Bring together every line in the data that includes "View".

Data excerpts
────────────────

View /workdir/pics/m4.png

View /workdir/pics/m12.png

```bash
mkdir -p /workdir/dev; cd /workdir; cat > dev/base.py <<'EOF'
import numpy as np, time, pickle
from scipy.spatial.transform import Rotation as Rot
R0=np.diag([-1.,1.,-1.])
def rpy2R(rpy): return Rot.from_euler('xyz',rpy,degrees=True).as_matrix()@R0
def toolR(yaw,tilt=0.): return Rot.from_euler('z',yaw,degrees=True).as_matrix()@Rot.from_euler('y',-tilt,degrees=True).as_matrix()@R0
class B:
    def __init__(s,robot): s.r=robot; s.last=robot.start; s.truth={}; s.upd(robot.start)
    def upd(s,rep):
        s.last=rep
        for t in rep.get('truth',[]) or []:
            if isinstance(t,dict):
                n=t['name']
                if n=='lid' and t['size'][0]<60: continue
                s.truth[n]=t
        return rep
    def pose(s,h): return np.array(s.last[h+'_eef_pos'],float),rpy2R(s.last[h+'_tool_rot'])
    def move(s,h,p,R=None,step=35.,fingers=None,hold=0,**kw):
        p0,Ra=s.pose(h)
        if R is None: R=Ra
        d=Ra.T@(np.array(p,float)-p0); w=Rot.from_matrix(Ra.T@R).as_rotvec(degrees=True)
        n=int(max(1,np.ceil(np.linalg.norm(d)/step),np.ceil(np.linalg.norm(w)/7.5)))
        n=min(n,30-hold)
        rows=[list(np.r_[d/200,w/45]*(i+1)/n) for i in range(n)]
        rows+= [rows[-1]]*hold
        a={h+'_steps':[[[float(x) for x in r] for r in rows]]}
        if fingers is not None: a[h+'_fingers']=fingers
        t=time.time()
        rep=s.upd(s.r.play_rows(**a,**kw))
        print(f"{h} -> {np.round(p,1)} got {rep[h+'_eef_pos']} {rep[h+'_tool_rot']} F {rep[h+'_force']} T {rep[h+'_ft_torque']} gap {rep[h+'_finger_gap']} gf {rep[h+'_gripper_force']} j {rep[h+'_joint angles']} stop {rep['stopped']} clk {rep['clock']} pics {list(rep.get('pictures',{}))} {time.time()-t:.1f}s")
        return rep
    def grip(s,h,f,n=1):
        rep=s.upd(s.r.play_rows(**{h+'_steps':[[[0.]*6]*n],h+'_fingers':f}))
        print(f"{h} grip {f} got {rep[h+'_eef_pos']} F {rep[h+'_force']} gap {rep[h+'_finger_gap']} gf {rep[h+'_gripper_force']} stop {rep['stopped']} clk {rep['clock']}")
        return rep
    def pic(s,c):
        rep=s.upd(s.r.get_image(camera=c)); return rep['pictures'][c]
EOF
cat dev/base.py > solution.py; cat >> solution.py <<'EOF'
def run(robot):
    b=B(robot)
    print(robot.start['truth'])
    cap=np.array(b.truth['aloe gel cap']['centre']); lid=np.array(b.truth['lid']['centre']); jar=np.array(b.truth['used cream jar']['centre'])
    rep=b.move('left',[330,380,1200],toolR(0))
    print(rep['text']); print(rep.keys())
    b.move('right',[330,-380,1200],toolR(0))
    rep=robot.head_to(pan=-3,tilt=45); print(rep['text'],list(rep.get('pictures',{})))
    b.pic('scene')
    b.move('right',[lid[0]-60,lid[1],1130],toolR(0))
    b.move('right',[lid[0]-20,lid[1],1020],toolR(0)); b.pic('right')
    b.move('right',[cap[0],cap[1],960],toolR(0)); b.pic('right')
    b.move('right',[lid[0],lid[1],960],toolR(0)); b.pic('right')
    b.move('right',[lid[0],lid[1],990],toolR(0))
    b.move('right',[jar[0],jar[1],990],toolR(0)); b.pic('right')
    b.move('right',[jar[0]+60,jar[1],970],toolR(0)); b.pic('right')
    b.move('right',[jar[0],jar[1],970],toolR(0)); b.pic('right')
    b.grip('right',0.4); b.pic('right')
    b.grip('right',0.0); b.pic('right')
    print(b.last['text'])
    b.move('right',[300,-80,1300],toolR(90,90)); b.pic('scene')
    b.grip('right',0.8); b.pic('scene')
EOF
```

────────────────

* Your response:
View /workdir/pics/m4.png
View /workdir/pics/m12.png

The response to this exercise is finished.